Device for switching the direction of flow in an intersection between a plurality of microchannels (1, 3, 5) which meet at an intersection (9) wherein at least one of said microchannels (5) is provided with pressure pulse generating means (17, 19) for changing the flow through said microchannels (1, 3, 5).

Description

Flow controlling device and method
Field of the Invention
The present invention relates to devices and methods for controlling the flow of fluids in microchannels.
Prior Art
In the field of micro-assaying, pharmaceutical production and other processes using small particles it is often necessary to supply or extract very small doses or samples of a reagent or substance being tested. In some cases it is even desirable to dispense or separate only one molecule/particle of the substance. In order to achieve this, volumes of liquid containing molecules/particles of substances of interest need to be made to flow through microchannels, i. e. channels have widths and heights which have dimensions in the order of micrometers, and the flow needs to be switched between different outlets so that the molecules/particles of interest are directed to one outlet while the bulk of the rest of the liquid is sent to another outlet. In order to ensure that the molecules/particles of interest are directed to the correct microchannel, the time between the molecule/particle being detected and it being switched should be as short as possible, preferably around I millisecond or less.

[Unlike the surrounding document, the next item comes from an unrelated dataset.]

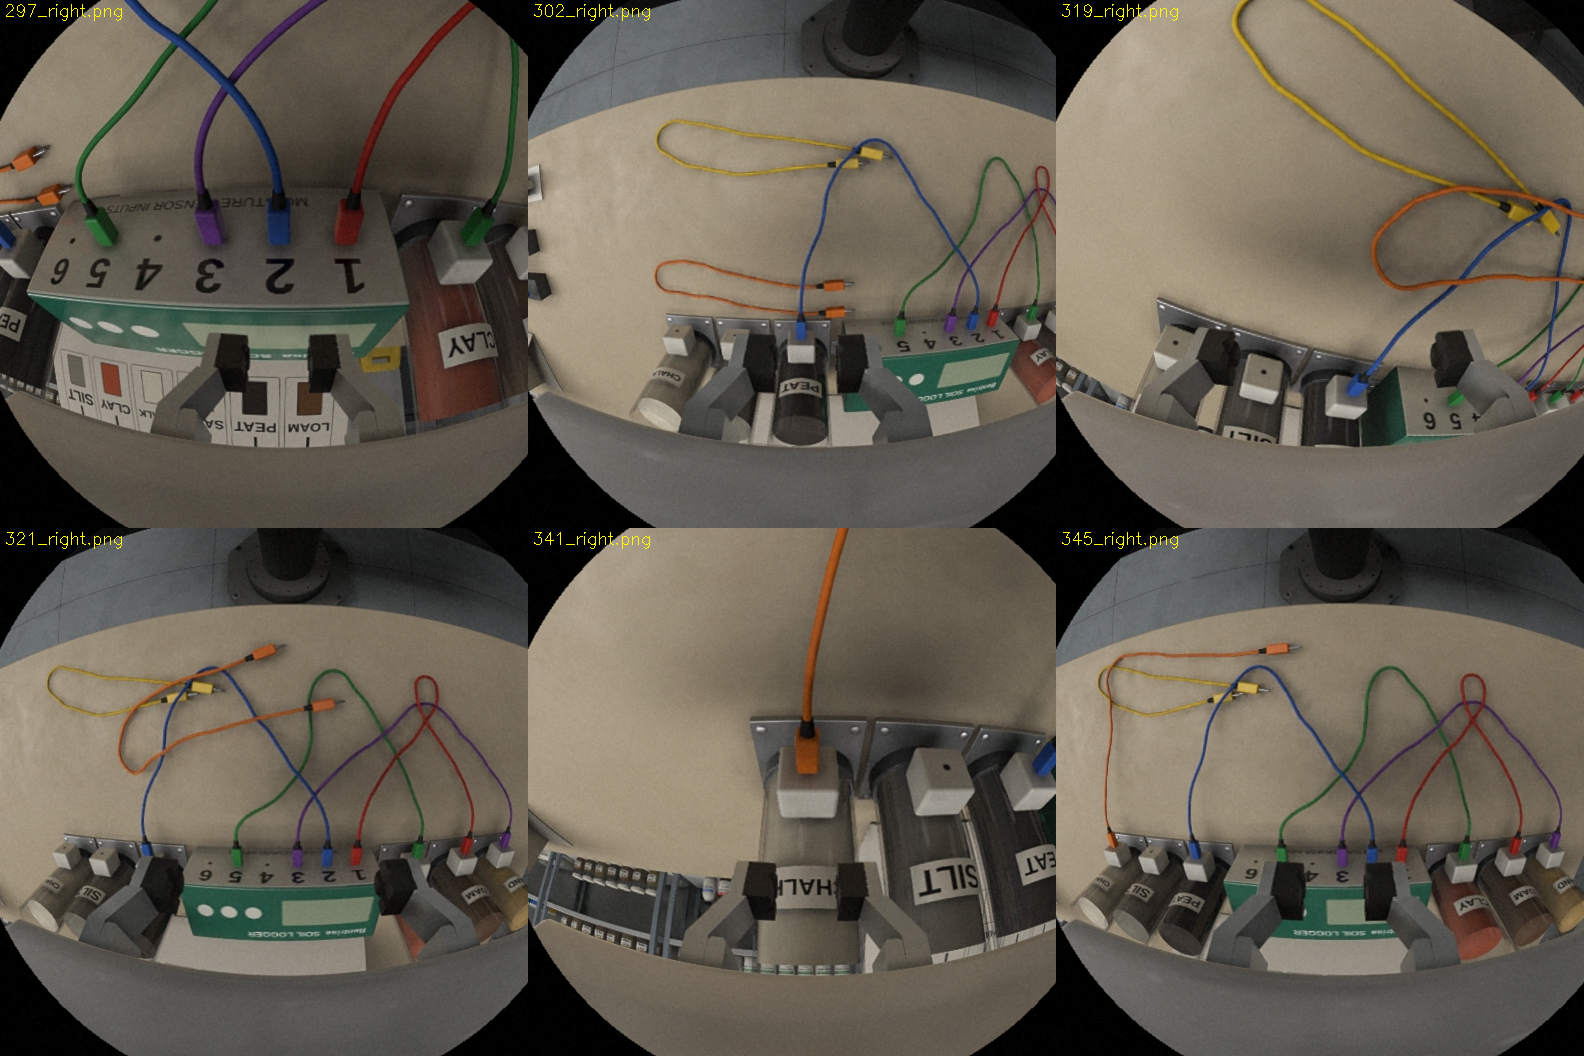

One way of switching liquid flow between intersecting microchannels is presented in US patent no. 5 726 404 which describes a device for switching flow between intersecting microchannels by manipulating external driving pressures. In this device a switch comprises three intersecting microchannels, each having a liquid reservoir at its non-intersecting end for liquid inlet and outlet. It has means for applying a driving pressure to each reservoir and means for switching the driving pressure. The switch works by establishing a flow from a first microchannel to a second microchannel by applying a pressure differential between the first and second reservoirs while simultaneously preventing flow into the third microchannel by applying a pressure to the third microchannel which equals the pressure at the junction of the three microchannels. By switching one or more driving pressures, the flow to the second reservoir can be stopped and the liquid flow directed to the third microchannel. A problem with this prior art device is that it needs a driving pressure means for each reservoir and accurate pressure sensing means at the junction of the three microchannels or extensive flow testing and calibrating. Furthermore, it is rather slow acting, as pressure pulses must travel the length of the microchannel from the reservoir to the intersection of the microchannels before the liquid can be made to change direction. Additionally, relatively large pressure pulses are needed in order to overcome the pressure drop in the microchannels. These large pressure pulses require stronger microchannels and lead to larger devices. This is means that such prior art devices are unsuitable for molecule/particle selecting systems when switching times of around 1 millisecond are needed.
Summary of the Invention The present invention relates to a method and device for high speed switching of fluid flow between intersecting microchannels. The fluid flow is controlled by manipulating local pressures near to the intersecting microchannels. The local pressures are manipulated by a local change in a microchannel dimension. In this way, rapid switching can be achieved, as the pressure pulse only has to travel a short distance.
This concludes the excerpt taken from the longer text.